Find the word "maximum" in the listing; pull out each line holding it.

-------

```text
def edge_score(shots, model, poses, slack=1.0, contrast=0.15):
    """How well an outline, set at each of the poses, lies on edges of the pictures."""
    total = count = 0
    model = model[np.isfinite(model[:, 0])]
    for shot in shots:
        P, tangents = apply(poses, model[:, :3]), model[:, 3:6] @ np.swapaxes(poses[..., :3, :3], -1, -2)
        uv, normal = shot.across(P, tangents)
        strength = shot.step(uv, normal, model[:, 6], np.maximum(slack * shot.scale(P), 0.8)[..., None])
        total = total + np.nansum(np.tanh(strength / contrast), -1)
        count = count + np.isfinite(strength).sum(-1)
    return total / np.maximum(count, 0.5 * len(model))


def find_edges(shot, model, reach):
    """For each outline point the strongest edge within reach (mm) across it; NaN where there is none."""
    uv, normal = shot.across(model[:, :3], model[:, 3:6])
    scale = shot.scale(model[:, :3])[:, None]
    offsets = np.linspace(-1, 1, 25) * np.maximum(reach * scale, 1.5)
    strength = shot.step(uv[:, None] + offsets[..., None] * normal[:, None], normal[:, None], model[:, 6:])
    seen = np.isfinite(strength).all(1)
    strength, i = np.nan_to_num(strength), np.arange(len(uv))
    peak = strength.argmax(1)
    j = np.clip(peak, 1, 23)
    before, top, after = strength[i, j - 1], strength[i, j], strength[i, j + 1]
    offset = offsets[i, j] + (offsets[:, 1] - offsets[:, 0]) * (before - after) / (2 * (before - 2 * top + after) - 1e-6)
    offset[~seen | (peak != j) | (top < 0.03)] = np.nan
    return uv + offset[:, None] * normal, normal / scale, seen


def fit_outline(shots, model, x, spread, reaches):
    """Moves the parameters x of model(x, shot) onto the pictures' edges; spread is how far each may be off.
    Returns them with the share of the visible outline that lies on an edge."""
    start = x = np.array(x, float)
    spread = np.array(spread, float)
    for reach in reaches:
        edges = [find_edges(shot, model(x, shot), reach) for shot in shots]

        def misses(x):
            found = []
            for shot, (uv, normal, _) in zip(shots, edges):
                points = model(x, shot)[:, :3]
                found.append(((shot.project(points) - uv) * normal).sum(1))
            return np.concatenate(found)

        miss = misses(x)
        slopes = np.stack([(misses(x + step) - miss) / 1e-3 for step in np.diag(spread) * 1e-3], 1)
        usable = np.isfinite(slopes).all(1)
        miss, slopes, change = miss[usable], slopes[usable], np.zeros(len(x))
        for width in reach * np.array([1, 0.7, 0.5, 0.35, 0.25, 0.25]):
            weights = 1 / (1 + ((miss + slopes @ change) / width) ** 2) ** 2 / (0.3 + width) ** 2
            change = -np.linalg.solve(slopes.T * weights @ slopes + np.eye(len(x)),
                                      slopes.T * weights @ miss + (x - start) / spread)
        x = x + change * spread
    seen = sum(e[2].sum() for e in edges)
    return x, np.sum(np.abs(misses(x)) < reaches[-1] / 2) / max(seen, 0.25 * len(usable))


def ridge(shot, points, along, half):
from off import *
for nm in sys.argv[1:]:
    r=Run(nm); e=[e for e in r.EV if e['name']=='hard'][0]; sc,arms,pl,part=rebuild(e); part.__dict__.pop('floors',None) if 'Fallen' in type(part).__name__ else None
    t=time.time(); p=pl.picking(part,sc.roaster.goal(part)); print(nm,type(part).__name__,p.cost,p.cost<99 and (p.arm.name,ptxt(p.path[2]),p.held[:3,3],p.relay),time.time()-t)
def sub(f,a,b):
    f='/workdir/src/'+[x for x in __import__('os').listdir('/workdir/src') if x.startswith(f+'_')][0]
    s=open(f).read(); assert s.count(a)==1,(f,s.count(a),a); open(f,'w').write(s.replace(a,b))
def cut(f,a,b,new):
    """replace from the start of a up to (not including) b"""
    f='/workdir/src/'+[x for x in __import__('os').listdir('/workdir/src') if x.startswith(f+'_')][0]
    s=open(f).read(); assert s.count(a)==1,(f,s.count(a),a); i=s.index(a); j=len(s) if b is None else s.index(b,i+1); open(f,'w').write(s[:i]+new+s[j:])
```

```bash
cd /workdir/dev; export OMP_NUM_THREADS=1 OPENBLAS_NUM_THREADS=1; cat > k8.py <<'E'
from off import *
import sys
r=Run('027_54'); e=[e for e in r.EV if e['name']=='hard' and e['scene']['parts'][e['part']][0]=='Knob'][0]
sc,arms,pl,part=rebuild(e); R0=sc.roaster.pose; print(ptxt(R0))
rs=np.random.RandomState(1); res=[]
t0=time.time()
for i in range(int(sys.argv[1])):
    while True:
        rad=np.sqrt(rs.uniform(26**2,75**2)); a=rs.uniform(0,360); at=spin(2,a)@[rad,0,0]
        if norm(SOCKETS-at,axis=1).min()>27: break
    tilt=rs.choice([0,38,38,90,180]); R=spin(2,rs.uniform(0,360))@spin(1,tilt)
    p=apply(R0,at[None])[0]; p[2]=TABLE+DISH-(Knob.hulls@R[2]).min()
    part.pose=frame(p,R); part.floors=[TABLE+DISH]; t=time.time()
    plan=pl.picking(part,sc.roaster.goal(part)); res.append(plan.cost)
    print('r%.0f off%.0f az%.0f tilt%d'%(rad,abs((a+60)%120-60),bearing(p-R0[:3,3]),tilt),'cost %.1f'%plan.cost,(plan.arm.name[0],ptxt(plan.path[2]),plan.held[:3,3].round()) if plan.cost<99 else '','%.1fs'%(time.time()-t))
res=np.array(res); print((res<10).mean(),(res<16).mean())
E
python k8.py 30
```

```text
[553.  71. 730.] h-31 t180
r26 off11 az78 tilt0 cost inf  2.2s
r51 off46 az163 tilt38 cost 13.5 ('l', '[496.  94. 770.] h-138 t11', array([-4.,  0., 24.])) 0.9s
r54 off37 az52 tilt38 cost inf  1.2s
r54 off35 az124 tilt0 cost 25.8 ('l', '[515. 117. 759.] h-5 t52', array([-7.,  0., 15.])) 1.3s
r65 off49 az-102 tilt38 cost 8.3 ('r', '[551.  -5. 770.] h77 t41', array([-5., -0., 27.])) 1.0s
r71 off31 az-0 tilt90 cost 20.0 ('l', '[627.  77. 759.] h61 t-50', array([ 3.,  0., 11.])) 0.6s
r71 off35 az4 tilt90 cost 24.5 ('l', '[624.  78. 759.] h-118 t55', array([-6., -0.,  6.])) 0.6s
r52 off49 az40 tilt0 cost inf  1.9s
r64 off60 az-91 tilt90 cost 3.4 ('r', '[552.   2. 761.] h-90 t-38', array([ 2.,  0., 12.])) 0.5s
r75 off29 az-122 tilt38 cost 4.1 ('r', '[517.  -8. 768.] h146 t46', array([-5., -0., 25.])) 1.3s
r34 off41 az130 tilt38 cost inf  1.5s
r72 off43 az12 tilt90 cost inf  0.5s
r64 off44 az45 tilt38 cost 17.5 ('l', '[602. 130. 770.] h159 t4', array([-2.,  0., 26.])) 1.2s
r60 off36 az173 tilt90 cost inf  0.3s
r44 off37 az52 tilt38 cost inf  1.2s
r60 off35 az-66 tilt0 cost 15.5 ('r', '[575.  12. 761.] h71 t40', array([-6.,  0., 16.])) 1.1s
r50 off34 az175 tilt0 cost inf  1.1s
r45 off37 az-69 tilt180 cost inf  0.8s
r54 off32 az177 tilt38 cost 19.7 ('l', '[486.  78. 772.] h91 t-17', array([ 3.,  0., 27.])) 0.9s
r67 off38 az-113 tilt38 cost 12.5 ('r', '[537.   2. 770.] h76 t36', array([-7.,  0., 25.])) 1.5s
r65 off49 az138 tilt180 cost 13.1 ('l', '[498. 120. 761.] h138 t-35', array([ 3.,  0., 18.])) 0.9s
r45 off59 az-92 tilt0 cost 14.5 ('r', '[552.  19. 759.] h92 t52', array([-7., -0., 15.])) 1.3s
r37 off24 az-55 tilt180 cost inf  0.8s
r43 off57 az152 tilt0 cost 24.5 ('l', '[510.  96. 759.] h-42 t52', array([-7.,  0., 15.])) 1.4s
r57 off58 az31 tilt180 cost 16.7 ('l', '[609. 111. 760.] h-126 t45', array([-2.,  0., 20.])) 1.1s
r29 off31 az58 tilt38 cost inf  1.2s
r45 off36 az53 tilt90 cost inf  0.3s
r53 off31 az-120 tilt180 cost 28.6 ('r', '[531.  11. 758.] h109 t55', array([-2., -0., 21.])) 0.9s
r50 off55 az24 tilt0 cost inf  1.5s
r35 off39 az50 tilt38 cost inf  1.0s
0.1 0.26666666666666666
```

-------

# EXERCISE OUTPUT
        strength = shot.step(uv, normal, model[:, 6], np.maximum(slack * shot.scale(P), 0.8)[..., None])
    return total / np.maximum(count, 0.5 * len(model))
    offsets = np.linspace(-1, 1, 25) * np.maximum(reach * scale, 1.5)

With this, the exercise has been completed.